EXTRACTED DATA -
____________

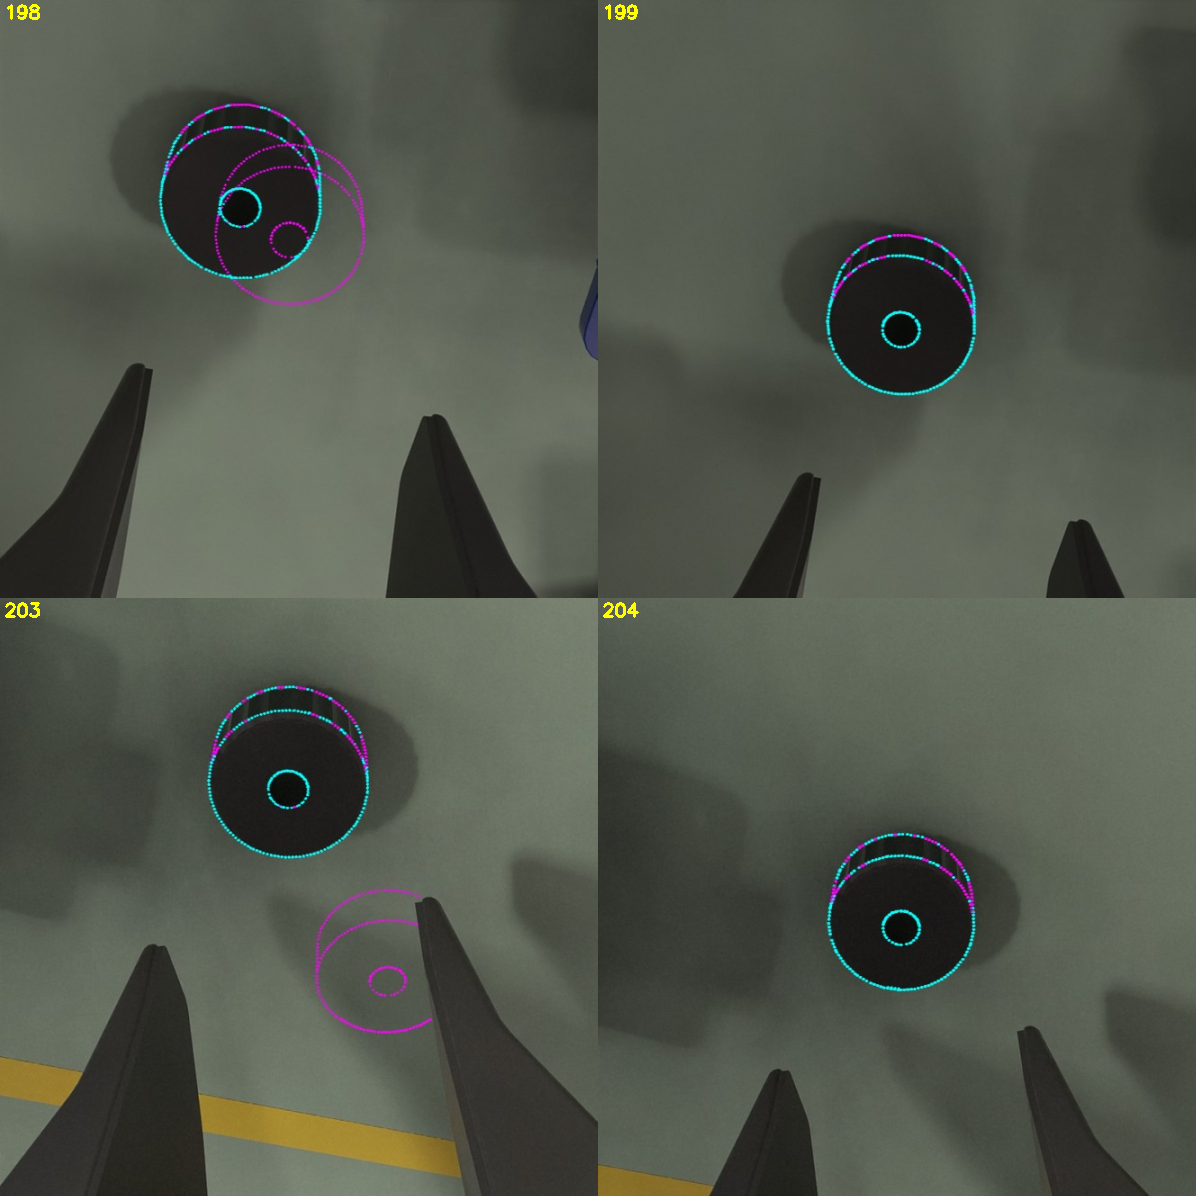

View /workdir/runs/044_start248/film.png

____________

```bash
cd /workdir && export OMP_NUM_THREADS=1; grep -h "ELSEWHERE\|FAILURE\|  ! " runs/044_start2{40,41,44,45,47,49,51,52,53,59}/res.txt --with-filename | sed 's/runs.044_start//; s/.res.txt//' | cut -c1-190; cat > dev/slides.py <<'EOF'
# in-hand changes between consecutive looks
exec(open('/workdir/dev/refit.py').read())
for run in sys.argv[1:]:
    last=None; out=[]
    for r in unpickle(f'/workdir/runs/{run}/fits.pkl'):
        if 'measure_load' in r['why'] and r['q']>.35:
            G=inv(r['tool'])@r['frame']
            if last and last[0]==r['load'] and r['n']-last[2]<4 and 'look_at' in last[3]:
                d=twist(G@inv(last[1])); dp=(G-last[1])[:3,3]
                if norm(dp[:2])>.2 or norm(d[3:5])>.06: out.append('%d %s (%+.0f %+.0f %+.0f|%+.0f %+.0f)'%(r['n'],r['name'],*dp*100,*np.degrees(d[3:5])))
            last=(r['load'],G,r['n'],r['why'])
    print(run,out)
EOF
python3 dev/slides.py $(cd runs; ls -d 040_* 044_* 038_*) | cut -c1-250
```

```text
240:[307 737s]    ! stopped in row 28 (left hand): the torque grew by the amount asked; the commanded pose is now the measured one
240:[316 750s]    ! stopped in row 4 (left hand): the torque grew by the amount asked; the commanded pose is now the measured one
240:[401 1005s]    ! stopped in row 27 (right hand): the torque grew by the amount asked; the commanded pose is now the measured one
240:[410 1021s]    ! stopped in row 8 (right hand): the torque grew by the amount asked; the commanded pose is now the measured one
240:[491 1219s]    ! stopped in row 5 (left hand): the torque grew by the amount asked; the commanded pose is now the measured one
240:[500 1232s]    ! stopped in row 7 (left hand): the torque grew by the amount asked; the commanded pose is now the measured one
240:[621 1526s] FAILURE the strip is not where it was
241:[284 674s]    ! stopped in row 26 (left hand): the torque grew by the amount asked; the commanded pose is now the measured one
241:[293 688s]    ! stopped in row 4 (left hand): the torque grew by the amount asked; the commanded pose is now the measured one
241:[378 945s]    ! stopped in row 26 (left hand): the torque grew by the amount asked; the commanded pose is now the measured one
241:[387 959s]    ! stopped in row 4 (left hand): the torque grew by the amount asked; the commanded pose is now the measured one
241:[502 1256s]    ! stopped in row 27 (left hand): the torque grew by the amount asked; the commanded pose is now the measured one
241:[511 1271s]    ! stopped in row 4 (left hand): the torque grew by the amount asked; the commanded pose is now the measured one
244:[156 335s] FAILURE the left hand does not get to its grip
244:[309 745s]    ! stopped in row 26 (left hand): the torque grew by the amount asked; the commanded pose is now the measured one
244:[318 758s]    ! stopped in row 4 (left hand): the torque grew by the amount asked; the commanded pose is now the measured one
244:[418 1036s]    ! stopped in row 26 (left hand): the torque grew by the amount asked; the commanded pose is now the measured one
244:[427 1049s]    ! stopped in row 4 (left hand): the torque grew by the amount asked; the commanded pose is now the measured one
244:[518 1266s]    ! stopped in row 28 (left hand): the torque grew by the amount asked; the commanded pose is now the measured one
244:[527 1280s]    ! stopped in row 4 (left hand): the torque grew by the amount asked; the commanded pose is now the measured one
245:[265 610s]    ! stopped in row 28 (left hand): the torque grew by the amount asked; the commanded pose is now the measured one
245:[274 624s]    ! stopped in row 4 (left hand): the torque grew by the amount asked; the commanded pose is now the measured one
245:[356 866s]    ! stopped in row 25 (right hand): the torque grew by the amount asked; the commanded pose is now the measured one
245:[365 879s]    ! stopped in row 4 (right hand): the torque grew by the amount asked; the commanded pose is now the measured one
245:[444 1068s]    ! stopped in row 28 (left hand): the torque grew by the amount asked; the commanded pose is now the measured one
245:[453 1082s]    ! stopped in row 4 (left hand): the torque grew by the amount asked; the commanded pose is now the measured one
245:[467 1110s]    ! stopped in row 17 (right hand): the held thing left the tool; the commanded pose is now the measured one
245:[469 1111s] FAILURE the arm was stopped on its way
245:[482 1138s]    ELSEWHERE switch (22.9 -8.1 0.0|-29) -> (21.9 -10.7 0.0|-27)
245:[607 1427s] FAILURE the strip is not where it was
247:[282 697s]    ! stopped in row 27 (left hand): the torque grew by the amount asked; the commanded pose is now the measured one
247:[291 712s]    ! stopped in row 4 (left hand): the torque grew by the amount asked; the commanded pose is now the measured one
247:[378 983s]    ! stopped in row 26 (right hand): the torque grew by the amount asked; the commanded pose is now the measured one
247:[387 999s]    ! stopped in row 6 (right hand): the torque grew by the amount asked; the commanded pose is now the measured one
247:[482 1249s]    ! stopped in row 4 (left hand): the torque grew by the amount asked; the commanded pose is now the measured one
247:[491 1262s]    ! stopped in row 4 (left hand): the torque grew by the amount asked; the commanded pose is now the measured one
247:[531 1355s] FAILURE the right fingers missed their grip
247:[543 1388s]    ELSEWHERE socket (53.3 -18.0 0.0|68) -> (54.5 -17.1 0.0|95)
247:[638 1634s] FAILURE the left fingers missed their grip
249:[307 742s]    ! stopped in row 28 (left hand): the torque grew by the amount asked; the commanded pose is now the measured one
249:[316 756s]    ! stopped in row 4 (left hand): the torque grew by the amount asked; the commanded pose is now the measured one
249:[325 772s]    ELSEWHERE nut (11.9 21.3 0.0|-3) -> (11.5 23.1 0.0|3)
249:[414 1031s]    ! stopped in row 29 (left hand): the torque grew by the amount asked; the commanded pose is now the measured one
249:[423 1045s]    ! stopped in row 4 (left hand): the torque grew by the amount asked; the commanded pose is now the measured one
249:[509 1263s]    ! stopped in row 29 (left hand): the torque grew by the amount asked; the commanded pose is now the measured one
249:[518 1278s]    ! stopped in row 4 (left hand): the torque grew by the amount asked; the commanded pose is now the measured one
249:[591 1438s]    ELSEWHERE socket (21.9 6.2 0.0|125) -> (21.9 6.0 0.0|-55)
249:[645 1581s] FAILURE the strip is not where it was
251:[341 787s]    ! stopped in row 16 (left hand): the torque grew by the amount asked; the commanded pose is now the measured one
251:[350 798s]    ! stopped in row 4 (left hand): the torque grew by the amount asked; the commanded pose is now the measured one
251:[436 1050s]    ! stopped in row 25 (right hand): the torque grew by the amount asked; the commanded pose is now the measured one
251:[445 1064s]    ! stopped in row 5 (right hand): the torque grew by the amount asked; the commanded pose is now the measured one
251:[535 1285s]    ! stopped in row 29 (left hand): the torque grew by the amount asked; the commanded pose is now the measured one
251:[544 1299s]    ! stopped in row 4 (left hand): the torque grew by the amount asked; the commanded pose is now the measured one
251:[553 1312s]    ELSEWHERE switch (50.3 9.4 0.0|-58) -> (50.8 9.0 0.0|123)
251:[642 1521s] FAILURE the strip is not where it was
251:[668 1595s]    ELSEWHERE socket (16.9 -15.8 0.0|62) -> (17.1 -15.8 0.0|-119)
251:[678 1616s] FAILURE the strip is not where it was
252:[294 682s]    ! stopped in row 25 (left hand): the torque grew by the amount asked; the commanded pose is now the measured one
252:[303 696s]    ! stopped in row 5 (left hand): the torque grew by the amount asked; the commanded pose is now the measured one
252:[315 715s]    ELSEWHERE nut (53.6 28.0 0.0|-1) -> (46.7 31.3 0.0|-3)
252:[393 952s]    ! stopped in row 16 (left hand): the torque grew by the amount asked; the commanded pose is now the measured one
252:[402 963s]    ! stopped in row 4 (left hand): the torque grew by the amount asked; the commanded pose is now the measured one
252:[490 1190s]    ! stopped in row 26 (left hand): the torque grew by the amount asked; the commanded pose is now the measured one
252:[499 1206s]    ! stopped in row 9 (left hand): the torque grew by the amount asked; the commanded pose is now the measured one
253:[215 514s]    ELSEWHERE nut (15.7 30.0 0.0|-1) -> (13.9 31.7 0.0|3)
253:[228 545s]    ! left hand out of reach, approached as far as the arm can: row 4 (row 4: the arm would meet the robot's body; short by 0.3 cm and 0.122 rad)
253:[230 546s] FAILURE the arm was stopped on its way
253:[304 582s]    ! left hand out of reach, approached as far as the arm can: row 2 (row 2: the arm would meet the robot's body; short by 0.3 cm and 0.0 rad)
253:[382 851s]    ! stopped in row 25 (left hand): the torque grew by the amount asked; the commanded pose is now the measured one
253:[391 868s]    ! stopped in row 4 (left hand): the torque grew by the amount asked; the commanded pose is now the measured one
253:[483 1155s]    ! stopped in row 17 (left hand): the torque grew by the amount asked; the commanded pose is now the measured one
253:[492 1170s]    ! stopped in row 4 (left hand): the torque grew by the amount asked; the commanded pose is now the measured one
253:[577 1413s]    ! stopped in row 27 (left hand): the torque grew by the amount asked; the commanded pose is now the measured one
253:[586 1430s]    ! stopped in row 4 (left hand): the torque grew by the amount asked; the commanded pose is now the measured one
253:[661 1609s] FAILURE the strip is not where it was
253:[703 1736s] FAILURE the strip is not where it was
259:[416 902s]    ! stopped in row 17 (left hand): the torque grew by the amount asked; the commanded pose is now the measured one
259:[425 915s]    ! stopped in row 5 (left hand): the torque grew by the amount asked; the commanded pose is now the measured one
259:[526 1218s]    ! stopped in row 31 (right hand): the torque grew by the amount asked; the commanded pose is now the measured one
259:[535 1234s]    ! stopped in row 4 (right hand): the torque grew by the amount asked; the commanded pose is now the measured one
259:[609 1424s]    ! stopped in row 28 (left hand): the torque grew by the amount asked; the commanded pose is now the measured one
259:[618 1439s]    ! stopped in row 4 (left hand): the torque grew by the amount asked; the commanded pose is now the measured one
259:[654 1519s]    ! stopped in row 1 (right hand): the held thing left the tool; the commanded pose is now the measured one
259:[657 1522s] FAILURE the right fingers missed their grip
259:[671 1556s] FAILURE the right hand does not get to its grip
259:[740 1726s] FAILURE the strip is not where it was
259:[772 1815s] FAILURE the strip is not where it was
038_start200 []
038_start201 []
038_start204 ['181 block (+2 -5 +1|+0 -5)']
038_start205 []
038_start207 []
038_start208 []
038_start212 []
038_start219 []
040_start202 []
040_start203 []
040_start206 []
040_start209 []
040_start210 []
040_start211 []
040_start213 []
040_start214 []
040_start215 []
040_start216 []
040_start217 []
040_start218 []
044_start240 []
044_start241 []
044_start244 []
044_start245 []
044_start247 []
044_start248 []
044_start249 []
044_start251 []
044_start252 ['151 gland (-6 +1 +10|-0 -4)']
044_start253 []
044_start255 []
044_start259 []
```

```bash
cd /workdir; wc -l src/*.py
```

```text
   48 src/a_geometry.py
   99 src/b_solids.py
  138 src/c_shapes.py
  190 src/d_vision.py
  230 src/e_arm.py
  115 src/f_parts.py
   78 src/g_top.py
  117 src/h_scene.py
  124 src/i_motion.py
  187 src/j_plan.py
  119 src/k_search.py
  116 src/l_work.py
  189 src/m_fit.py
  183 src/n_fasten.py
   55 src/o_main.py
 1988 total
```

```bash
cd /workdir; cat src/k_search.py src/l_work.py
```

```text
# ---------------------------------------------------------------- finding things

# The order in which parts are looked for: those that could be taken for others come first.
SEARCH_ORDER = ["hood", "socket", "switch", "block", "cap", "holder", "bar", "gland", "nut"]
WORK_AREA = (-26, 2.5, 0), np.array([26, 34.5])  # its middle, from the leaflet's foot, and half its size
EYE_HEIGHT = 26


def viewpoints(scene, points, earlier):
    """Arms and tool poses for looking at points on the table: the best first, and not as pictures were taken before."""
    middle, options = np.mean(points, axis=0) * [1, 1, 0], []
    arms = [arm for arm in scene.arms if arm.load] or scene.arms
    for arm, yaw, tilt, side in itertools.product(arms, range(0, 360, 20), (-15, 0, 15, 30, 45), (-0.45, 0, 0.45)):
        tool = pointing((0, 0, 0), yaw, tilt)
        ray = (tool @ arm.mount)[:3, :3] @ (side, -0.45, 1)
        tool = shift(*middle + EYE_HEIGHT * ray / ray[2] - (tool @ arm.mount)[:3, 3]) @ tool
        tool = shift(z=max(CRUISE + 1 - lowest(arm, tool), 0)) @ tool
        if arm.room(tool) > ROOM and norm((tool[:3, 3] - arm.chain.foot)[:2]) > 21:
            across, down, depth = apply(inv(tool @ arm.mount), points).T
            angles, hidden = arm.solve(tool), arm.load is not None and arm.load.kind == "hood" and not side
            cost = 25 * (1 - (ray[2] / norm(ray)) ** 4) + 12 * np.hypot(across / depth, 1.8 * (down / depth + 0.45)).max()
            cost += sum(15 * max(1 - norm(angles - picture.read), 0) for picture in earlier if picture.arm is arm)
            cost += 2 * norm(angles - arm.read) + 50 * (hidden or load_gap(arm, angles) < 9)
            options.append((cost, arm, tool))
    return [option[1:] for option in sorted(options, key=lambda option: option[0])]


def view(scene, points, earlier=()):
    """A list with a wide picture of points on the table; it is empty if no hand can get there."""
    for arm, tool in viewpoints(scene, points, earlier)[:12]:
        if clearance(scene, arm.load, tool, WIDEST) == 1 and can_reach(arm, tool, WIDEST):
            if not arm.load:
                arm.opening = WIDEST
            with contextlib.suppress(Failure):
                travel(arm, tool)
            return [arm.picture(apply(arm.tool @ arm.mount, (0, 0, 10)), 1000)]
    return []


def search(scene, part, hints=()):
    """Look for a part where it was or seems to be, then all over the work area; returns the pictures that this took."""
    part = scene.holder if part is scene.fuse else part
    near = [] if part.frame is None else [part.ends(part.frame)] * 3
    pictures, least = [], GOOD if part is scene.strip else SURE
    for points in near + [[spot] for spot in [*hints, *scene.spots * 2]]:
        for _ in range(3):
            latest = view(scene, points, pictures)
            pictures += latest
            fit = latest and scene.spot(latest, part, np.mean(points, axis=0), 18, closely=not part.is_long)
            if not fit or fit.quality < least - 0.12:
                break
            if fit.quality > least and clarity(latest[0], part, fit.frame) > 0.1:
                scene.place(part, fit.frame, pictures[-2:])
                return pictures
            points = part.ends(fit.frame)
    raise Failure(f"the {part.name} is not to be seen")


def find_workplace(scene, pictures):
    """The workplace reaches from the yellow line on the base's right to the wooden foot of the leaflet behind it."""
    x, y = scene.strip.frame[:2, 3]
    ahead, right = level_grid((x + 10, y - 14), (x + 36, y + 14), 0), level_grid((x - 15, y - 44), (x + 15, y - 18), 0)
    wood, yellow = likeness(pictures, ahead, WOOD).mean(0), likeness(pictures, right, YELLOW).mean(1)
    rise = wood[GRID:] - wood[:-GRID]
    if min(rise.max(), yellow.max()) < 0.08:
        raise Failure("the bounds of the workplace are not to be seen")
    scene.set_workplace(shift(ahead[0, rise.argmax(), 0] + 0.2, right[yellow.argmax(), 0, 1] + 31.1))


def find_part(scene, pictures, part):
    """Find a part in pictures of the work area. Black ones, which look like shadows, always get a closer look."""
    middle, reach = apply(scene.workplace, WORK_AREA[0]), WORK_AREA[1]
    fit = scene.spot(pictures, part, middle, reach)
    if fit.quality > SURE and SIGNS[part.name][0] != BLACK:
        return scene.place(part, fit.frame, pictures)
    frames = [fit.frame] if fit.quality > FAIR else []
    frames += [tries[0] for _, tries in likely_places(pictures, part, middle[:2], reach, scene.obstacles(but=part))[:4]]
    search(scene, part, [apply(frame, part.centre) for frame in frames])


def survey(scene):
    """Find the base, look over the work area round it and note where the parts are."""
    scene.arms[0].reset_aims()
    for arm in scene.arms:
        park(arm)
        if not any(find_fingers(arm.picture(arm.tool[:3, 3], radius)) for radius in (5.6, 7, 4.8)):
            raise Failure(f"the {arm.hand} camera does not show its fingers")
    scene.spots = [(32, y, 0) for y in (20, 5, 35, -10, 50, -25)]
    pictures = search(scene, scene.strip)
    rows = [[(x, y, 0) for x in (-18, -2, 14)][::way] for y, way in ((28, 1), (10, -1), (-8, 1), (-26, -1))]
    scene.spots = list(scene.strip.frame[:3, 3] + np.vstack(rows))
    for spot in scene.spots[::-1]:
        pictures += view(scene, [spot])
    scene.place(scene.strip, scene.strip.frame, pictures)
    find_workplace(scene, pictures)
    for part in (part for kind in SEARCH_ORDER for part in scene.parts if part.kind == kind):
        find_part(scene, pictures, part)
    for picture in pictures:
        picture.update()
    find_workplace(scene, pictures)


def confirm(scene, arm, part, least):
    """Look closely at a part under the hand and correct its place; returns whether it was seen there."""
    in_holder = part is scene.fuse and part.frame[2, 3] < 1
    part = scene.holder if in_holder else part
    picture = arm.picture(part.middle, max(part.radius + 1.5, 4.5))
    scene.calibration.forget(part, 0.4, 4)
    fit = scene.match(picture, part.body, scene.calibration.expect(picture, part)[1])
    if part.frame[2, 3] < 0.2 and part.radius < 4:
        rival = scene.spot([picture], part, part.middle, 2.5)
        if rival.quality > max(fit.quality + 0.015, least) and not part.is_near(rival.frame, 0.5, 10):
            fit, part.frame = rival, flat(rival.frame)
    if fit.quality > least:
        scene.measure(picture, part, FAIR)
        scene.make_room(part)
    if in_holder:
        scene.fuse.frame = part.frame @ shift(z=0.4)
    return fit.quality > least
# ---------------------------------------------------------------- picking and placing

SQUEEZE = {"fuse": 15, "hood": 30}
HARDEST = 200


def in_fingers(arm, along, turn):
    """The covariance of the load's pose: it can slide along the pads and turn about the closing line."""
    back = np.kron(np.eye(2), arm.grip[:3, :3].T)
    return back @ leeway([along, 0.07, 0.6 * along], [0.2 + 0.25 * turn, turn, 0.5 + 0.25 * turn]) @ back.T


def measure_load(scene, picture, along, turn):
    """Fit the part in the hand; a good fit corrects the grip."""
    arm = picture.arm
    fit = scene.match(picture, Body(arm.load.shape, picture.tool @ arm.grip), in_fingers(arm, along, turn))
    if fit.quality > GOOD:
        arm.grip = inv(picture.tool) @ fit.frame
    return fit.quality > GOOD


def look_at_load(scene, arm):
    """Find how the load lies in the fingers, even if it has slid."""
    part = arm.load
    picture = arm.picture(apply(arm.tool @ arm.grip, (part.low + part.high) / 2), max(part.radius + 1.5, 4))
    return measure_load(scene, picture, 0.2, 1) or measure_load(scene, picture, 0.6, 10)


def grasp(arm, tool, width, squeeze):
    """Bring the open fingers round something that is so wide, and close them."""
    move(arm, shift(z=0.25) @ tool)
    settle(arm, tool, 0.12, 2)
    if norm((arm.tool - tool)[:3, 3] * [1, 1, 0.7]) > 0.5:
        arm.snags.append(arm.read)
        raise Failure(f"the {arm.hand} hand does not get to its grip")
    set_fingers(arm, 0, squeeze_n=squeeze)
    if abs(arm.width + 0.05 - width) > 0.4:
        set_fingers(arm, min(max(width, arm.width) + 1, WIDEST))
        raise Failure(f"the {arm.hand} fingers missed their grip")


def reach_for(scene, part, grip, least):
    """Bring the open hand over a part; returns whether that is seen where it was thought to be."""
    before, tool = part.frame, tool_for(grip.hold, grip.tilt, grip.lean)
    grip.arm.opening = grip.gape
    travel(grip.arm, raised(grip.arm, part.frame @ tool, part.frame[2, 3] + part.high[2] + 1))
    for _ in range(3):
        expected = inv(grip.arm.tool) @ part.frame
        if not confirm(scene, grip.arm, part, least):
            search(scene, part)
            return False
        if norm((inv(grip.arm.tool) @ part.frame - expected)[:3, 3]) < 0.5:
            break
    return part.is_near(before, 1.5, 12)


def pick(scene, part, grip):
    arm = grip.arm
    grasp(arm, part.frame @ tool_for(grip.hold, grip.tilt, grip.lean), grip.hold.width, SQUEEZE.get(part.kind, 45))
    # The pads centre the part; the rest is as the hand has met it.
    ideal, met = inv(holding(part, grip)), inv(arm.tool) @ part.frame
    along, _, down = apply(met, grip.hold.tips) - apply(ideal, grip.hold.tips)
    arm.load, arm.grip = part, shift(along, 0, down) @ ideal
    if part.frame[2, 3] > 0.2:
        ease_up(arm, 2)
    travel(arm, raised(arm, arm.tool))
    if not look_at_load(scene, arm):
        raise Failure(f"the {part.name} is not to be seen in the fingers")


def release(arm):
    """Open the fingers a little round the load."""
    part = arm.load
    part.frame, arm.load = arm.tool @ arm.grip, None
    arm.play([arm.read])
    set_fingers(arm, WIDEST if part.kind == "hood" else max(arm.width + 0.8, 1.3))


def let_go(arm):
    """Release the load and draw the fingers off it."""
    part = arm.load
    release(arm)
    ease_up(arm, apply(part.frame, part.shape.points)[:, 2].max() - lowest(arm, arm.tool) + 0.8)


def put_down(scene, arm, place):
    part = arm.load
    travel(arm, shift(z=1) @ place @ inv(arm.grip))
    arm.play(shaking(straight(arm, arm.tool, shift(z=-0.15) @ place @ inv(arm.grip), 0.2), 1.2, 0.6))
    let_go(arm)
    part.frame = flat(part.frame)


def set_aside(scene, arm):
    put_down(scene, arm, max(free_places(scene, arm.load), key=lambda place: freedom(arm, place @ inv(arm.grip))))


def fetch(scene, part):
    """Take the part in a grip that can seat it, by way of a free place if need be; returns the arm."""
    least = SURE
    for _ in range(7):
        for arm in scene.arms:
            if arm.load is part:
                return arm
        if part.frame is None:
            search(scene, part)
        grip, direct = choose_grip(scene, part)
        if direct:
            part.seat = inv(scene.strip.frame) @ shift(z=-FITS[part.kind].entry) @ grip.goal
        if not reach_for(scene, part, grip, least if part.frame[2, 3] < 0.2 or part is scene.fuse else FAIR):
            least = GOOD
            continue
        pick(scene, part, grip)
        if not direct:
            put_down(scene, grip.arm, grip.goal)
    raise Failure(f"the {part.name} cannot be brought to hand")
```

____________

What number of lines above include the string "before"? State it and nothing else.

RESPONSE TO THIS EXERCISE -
3